My goal is to set a formatted String of current date (Pattern is "yyyy-MM-dd'T'HH:mm:ss.SSSXXX") while creating object Message. I can make new object by new or by @Bulder Lombok but how can i set string date ?

  • https://stackoverflow.com/questions/23068676/how-to-get-current-timestamp-in-string-format-in-java-yyyy-mm-dd-hh-mm-ss – Ratish Bansal Sep 18 '20 at 08:42
  • 1
    Does this answer your question? [How to get current timestamp in string format in Java? "yyyy.MM.dd.HH.mm.ss"](https://stackoverflow.com/questions/23068676/how-to-get-current-timestamp-in-string-format-in-java-yyyy-mm-dd-hh-mm-ss) – Ashish Kamble Sep 18 '20 at 08:44
  • Please explain in more detail what your problem is. Usually the fields are made private and you have a constructor to set the fields during creation or setters for each field. – vanje Sep 18 '20 at 08:44
  • Problem is to set while creating object – Семен Немытов Sep 18 '20 at 08:46
  • Provide a parameterized constructor, maybe? – deHaar Sep 18 '20 at 08:52

2 Answers2

1

Considering the pattern you provided, an OffsetDateTime would be my choice:

public static void main(String[] args) {
    OffsetDateTime nowWithOffset = OffsetDateTime.now();
    System.out.println(nowWithOffset);
}

This output (some seconds ago)

2020-09-18T10:55:02.832+02:00

As you can see, your desired pattern matches the default one used by an OffsetDateTime.
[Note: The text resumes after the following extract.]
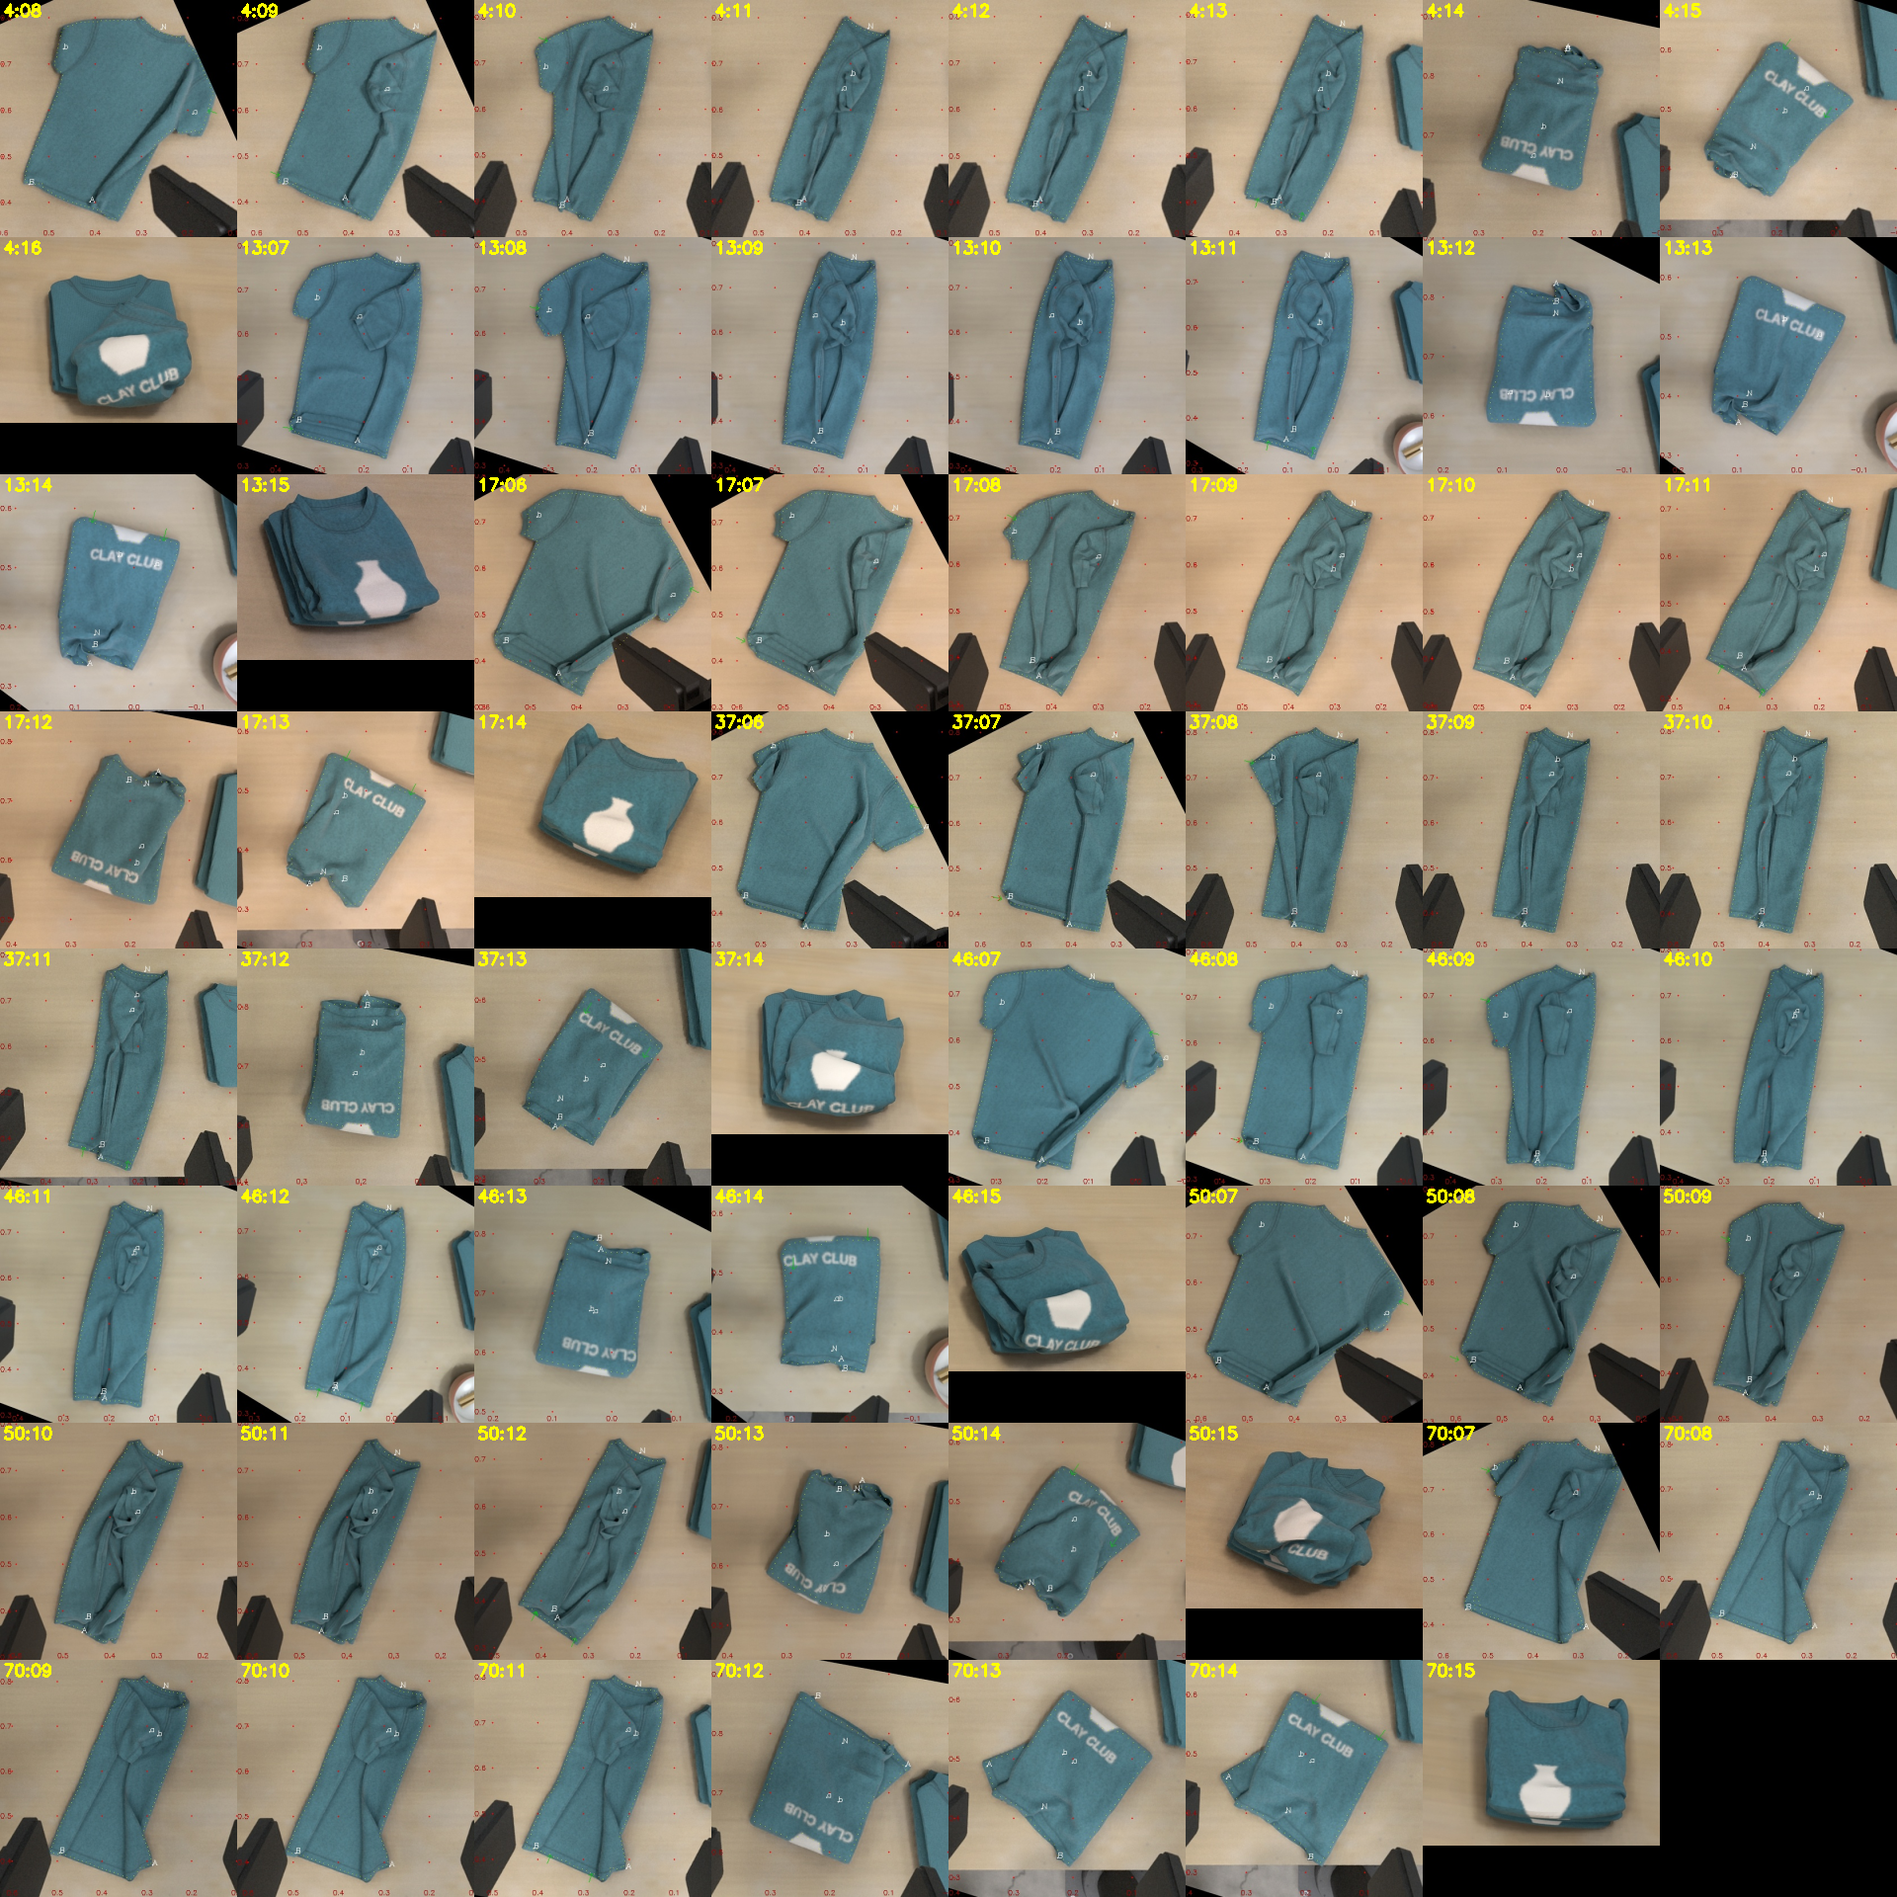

I would make the attribute date an OffsetDateTime instead of a String and provide a simple method for a String representation, maybe like this:

public String getDateAsString() {
    return date.format(DateTimeFormatter.ofPattern("uuuu-MM-dd'T'HH:mm:ss.SSSXXX");
}

and if you receive such a String and want to set your attribute, use a parameterized constructor or a setter / setting method, e.g.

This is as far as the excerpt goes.